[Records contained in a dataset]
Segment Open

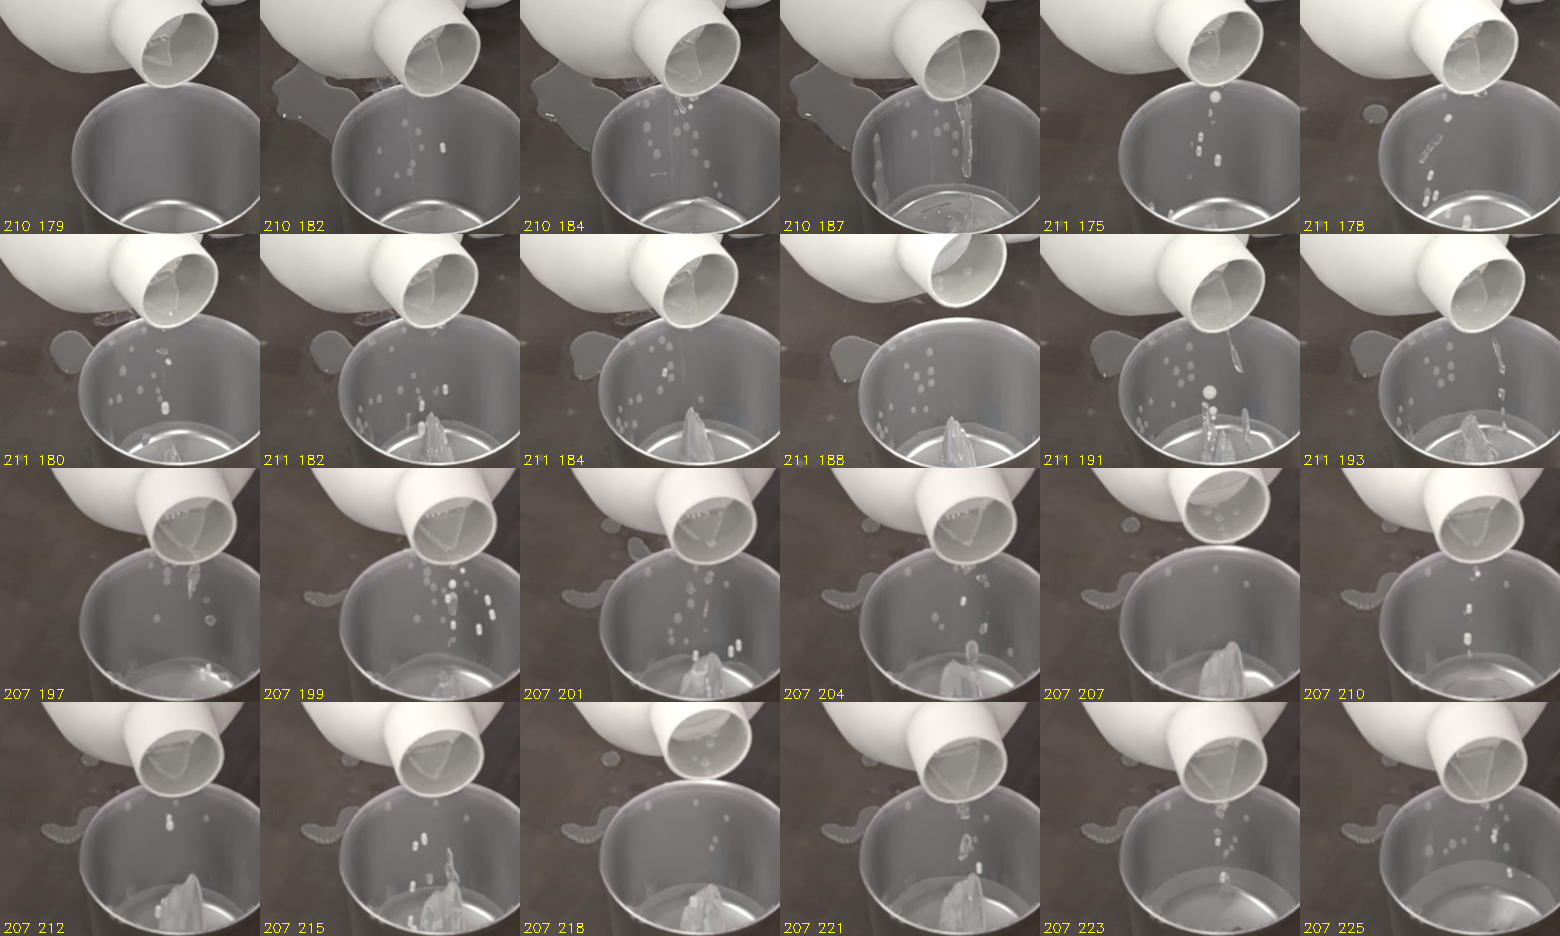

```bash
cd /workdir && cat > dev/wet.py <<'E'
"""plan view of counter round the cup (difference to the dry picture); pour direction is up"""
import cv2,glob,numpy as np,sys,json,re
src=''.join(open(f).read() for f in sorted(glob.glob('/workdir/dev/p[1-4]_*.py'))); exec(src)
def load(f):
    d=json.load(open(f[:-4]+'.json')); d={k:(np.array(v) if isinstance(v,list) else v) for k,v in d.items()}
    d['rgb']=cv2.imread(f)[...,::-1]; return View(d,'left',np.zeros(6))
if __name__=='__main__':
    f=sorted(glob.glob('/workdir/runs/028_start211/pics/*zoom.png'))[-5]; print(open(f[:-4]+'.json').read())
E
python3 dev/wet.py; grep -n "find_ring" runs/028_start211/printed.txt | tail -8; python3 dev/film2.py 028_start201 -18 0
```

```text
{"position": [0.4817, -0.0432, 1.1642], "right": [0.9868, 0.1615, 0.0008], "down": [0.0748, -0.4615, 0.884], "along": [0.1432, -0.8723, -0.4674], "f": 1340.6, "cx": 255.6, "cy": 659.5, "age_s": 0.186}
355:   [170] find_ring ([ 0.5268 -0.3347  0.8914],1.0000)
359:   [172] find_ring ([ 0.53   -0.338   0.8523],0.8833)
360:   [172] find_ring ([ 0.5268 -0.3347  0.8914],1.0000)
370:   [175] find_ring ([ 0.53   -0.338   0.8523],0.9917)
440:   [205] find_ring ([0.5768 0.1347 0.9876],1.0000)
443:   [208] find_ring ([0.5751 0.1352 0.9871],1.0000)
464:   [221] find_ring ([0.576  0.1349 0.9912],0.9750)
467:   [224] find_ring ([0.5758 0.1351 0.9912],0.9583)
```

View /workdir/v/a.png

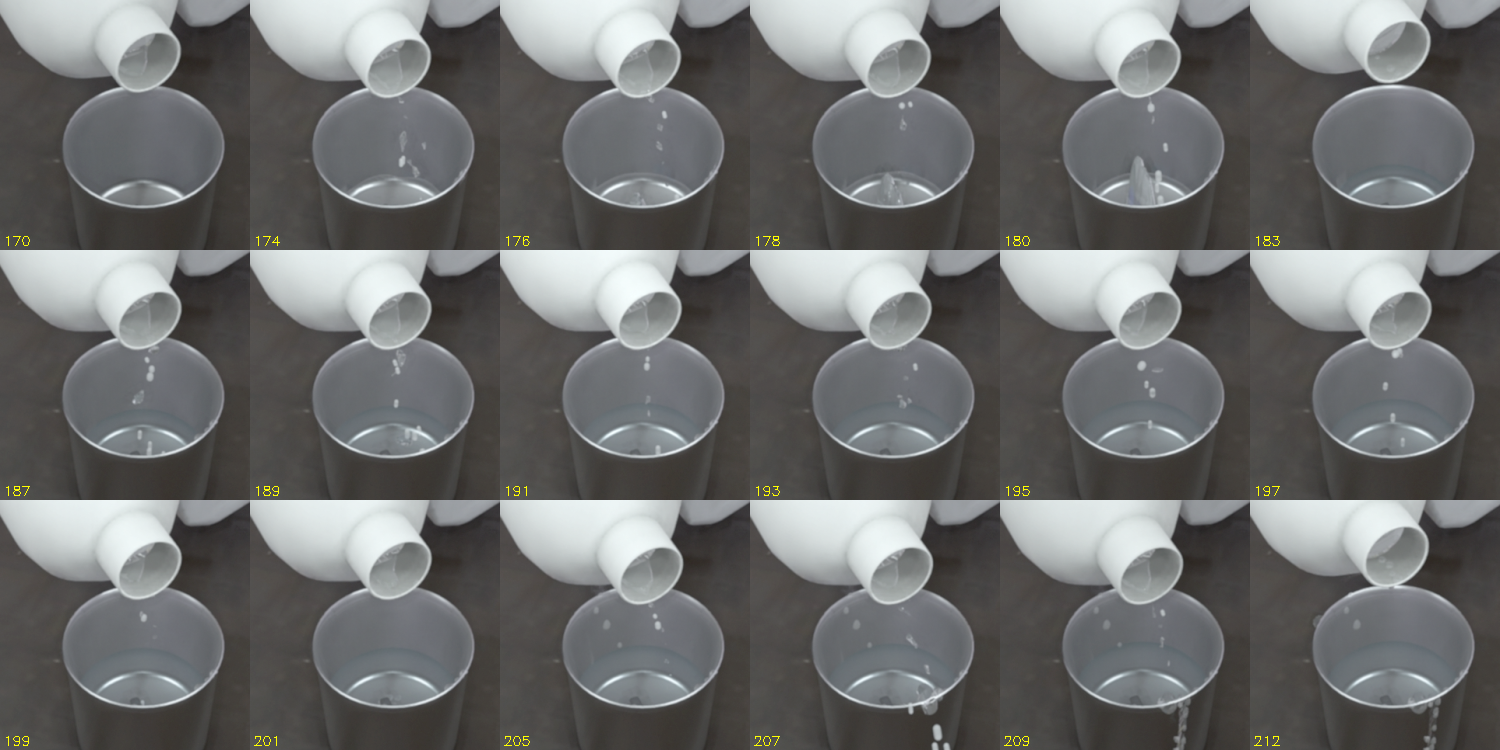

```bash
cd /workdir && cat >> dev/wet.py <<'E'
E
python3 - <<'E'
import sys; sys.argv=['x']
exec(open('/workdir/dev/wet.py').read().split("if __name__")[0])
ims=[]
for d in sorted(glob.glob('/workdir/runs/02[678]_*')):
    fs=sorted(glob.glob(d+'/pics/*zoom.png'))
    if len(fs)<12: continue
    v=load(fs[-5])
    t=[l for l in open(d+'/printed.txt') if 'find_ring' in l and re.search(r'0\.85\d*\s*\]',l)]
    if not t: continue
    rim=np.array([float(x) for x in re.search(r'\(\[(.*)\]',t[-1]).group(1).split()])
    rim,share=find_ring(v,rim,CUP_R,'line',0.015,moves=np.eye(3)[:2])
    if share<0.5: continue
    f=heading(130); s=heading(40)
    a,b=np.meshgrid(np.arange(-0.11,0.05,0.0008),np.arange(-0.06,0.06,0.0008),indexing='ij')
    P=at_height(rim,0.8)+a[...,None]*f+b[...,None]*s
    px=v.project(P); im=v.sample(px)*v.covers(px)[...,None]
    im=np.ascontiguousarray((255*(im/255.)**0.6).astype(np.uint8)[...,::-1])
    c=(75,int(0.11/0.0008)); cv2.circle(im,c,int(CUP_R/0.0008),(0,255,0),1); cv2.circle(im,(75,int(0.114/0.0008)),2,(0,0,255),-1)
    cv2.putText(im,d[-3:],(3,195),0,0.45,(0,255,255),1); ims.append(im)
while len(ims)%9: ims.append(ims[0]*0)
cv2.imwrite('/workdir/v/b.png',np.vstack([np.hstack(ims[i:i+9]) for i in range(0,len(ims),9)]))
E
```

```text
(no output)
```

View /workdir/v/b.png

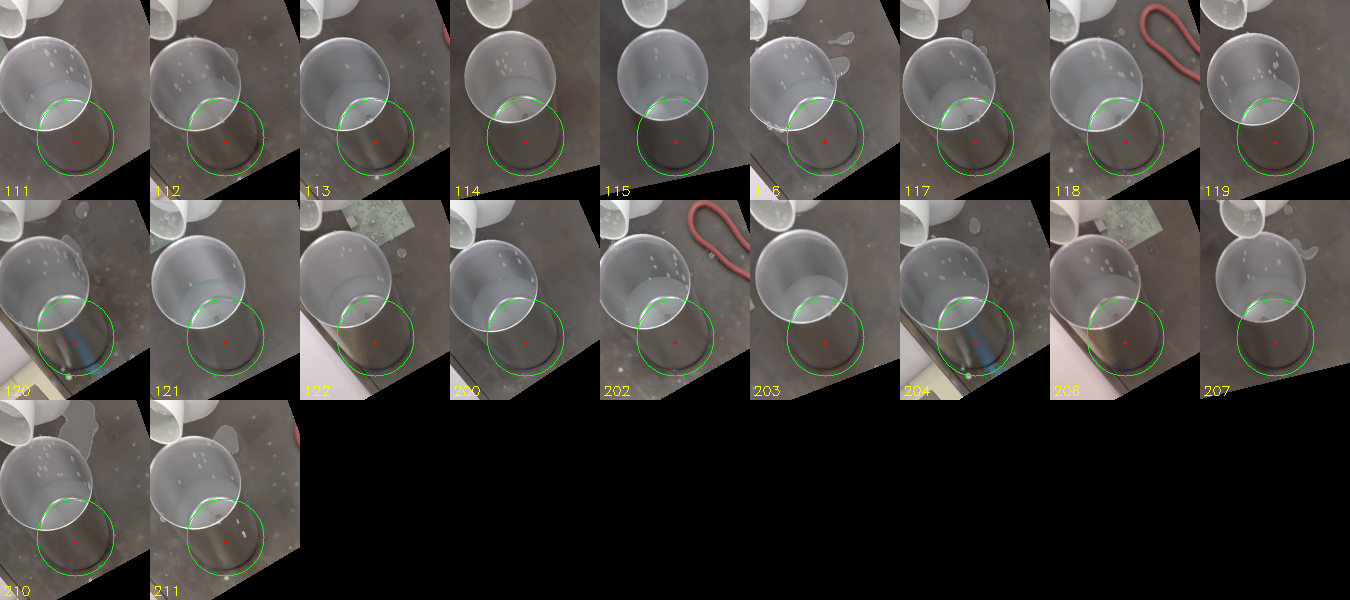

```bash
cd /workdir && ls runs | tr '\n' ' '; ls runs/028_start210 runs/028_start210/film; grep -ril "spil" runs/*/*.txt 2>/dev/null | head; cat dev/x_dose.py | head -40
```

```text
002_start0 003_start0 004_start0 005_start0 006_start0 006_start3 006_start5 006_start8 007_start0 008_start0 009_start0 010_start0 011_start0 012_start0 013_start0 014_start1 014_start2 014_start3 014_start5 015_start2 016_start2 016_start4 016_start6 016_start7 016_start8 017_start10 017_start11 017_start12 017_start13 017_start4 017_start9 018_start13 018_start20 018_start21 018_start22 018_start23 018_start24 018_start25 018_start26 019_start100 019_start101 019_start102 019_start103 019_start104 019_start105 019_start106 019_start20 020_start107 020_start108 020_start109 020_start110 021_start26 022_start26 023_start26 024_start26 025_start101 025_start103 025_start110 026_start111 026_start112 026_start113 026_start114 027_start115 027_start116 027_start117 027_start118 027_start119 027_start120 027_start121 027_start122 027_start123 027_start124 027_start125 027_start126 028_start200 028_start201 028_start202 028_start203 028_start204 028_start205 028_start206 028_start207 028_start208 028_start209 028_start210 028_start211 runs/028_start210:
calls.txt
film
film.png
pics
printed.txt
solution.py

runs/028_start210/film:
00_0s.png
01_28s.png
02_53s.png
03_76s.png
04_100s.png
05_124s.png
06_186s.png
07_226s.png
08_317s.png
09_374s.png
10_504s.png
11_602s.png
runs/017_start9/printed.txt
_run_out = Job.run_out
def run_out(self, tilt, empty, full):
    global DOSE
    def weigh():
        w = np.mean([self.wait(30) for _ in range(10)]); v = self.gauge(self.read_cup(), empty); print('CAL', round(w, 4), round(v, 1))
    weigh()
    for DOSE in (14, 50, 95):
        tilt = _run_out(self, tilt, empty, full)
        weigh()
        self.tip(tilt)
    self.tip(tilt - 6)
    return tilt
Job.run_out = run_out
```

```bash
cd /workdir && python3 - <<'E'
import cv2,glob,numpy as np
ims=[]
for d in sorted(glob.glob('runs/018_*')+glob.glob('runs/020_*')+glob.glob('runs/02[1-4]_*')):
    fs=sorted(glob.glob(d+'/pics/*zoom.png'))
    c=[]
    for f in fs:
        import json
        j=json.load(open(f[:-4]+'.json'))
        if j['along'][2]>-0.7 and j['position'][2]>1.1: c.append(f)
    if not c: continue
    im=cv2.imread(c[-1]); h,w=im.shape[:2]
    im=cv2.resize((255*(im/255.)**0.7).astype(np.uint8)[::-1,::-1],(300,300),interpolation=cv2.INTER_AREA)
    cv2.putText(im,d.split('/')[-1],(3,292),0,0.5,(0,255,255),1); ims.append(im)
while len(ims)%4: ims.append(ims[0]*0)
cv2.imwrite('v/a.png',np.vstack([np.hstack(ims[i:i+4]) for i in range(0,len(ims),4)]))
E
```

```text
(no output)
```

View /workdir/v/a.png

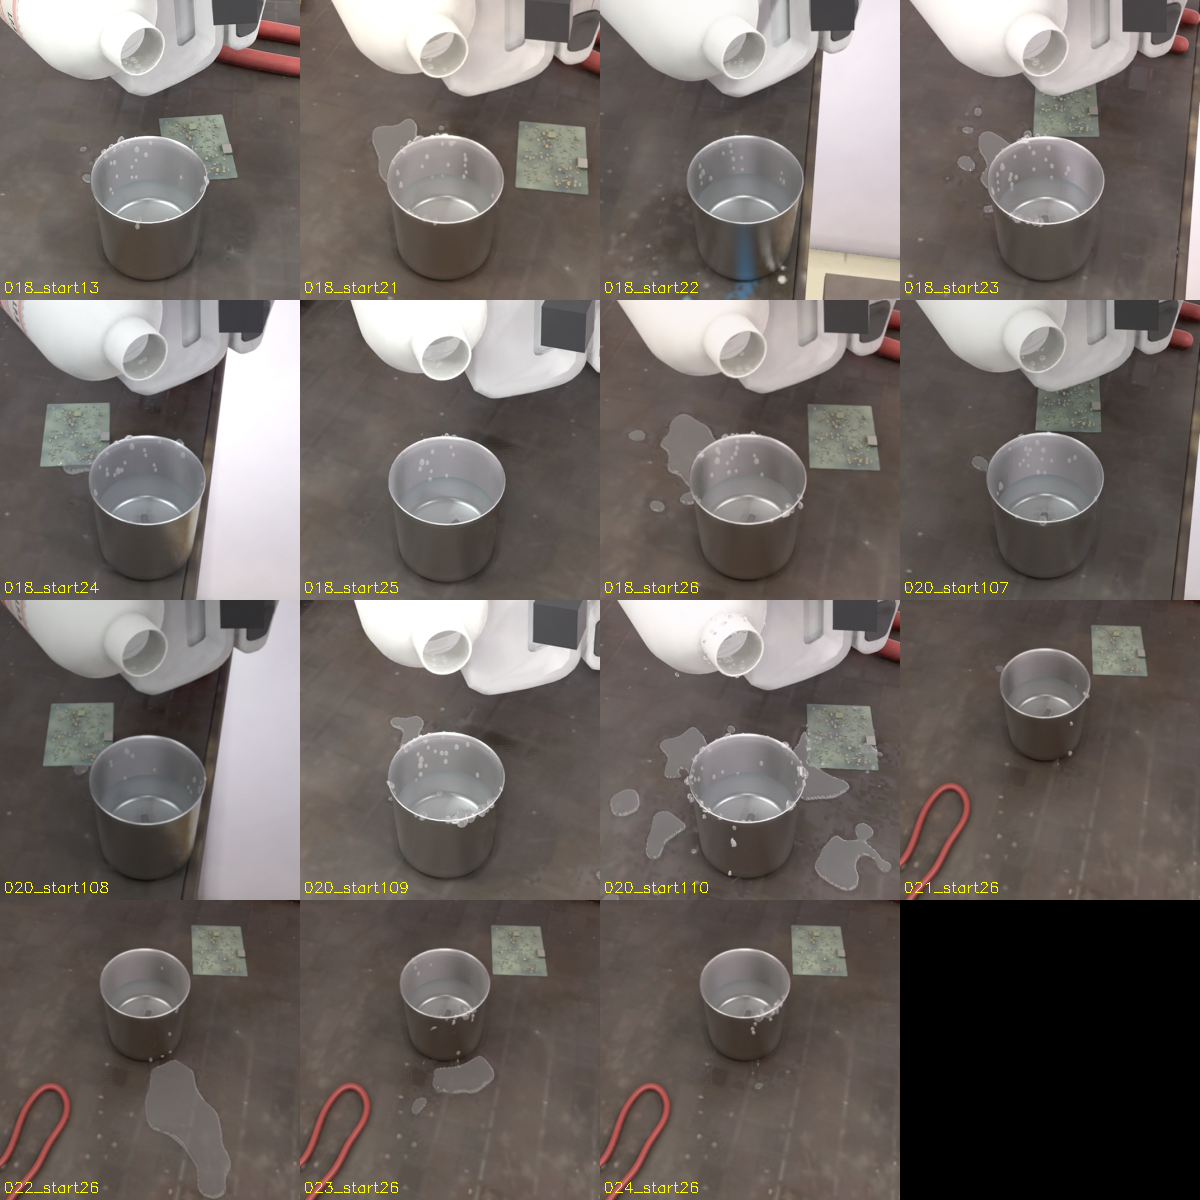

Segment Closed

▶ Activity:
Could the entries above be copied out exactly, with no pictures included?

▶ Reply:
```bash
cd /workdir && cat > dev/wet.py <<'E'
"""plan view of counter round the cup (difference to the dry picture); pour direction is up"""
import cv2,glob,numpy as np,sys,json,re
src=''.join(open(f).read() for f in sorted(glob.glob('/workdir/dev/p[1-4]_*.py'))); exec(src)
def load(f):
    d=json.load(open(f[:-4]+'.json')); d={k:(np.array(v) if isinstance(v,list) else v) for k,v in d.items()}
    d['rgb']=cv2.imread(f)[...,::-1]; return View(d,'left',np.zeros(6))
if __name__=='__main__':
    f=sorted(glob.glob('/workdir/runs/028_start211/pics/*zoom.png'))[-5]; print(open(f[:-4]+'.json').read())
E
python3 dev/wet.py; grep -n "find_ring" runs/028_start211/printed.txt | tail -8; python3 dev/film2.py 028_start201 -18 0
```

```text
{"position": [0.4817, -0.0432, 1.1642], "right": [0.9868, 0.1615, 0.0008], "down": [0.0748, -0.4615, 0.884], "along": [0.1432, -0.8723, -0.4674], "f": 1340.6, "cx": 255.6, "cy": 659.5, "age_s": 0.186}
355:   [170] find_ring ([ 0.5268 -0.3347  0.8914],1.0000)
359:   [172] find_ring ([ 0.53   -0.338   0.8523],0.8833)
360:   [172] find_ring ([ 0.5268 -0.3347  0.8914],1.0000)
370:   [175] find_ring ([ 0.53   -0.338   0.8523],0.9917)
440:   [205] find_ring ([0.5768 0.1347 0.9876],1.0000)
443:   [208] find_ring ([0.5751 0.1352 0.9871],1.0000)
464:   [221] find_ring ([0.576  0.1349 0.9912],0.9750)
467:   [224] find_ring ([0.5758 0.1351 0.9912],0.9583)
```

View /workdir/v/a.png


```bash
cd /workdir && cat >> dev/wet.py <<'E'
E
python3 - <<'E'
import sys; sys.argv=['x']
exec(open('/workdir/dev/wet.py').read().split("if __name__")[0])
ims=[]
for d in sorted(glob.glob('/workdir/runs/02[678]_*')):
    fs=sorted(glob.glob(d+'/pics/*zoom.png'))
    if len(fs)<12: continue
    v=load(fs[-5])
    t=[l for l in open(d+'/printed.txt') if 'find_ring' in l and re.search(r'0\.85\d*\s*\]',l)]
    if not t: continue
    rim=np.array([float(x) for x in re.search(r'\(\[(.*)\]',t[-1]).group(1).split()])
    rim,share=find_ring(v,rim,CUP_R,'line',0.015,moves=np.eye(3)[:2])
    if share<0.5: continue
    f=heading(130); s=heading(40)
    a,b=np.meshgrid(np.arange(-0.11,0.05,0.0008),np.arange(-0.06,0.06,0.0008),indexing='ij')
    P=at_height(rim,0.8)+a[...,None]*f+b[...,None]*s
    px=v.project(P); im=v.sample(px)*v.covers(px)[...,None]
    im=np.ascontiguousarray((255*(im/255.)**0.6).astype(np.uint8)[...,::-1])
    c=(75,int(0.11/0.0008)); cv2.circle(im,c,int(CUP_R/0.0008),(0,255,0),1); cv2.circle(im,(75,int(0.114/0.0008)),2,(0,0,255),-1)
    cv2.putText(im,d[-3:],(3,195),0,0.45,(0,255,255),1); ims.append(im)
while len(ims)%9: ims.append(ims[0]*0)
cv2.imwrite('/workdir/v/b.png',np.vstack([np.hstack(ims[i:i+9]) for i in range(0,len(ims),9)]))
E
```

```text
(no output)
```

View /workdir/v/b.png


```bash
cd /workdir && ls runs | tr '\n' ' '; ls runs/028_start210 runs/028_start210/film; grep -ril "spil" runs/*/*.txt 2>/dev/null | head; cat dev/x_dose.py | head -40
```

```text
002_start0 003_start0 004_start0 005_start0 006_start0 006_start3 006_start5 006_start8 007_start0 008_start0 009_start0 010_start0 011_start0 012_start0 013_start0 014_start1 014_start2 014_start3 014_start5 015_start2 016_start2 016_start4 016_start6 016_start7 016_start8 017_start10 017_start11 017_start12 017_start13 017_start4 017_start9 018_start13 018_start20 018_start21 018_start22 018_start23 018_start24 018_start25 018_start26 019_start100 019_start101 019_start102 019_start103 019_start104 019_start105 019_start106 019_start20 020_start107 020_start108 020_start109 020_start110 021_start26 022_start26 023_start26 024_start26 025_start101 025_start103 025_start110 026_start111 026_start112 026_start113 026_start114 027_start115 027_start116 027_start117 027_start118 027_start119 027_start120 027_start121 027_start122 027_start123 027_start124 027_start125 027_start126 028_start200 028_start201 028_start202 028_start203 028_start204 028_start205 028_start206 028_start207 028_start208 028_start209 028_start210 028_start211 runs/028_start210:
calls.txt
film
film.png
pics
printed.txt
solution.py

runs/028_start210/film:
00_0s.png
01_28s.png
02_53s.png
03_76s.png
04_100s.png
05_124s.png
06_186s.png
07_226s.png
08_317s.png
09_374s.png
10_504s.png
11_602s.png
runs/017_start9/printed.txt
_run_out = Job.run_out
def run_out(self, tilt, empty, full):
    global DOSE
    def weigh():
        w = np.mean([self.wait(30) for _ in range(10)]); v = self.gauge(self.read_cup(), empty); print('CAL', round(w, 4), round(v, 1))
    weigh()
    for DOSE in (14, 50, 95):
        tilt = _run_out(self, tilt, empty, full)
        weigh()
        self.tip(tilt)
    self.tip(tilt - 6)
    return tilt
Job.run_out = run_out
```

```bash
cd /workdir && python3 - <<'E'
import cv2,glob,numpy as np
ims=[]
for d in sorted(glob.glob('runs/018_*')+glob.glob('runs/020_*')+glob.glob('runs/02[1-4]_*')):
    fs=sorted(glob.glob(d+'/pics/*zoom.png'))
    c=[]
    for f in fs:
        import json
        j=json.load(open(f[:-4]+'.json'))
        if j['along'][2]>-0.7 and j['position'][2]>1.1: c.append(f)
    if not c: continue
    im=cv2.imread(c[-1]); h,w=im.shape[:2]
    im=cv2.resize((255*(im/255.)**0.7).astype(np.uint8)[::-1,::-1],(300,300),interpolation=cv2.INTER_AREA)
    cv2.putText(im,d.split('/')[-1],(3,292),0,0.5,(0,255,255),1); ims.append(im)
while len(ims)%4: ims.append(ims[0]*0)
cv2.imwrite('v/a.png',np.vstack([np.hstack(ims[i:i+4]) for i in range(0,len(ims),4)]))
E
```

```text
(no output)
```

View /workdir/v/a.png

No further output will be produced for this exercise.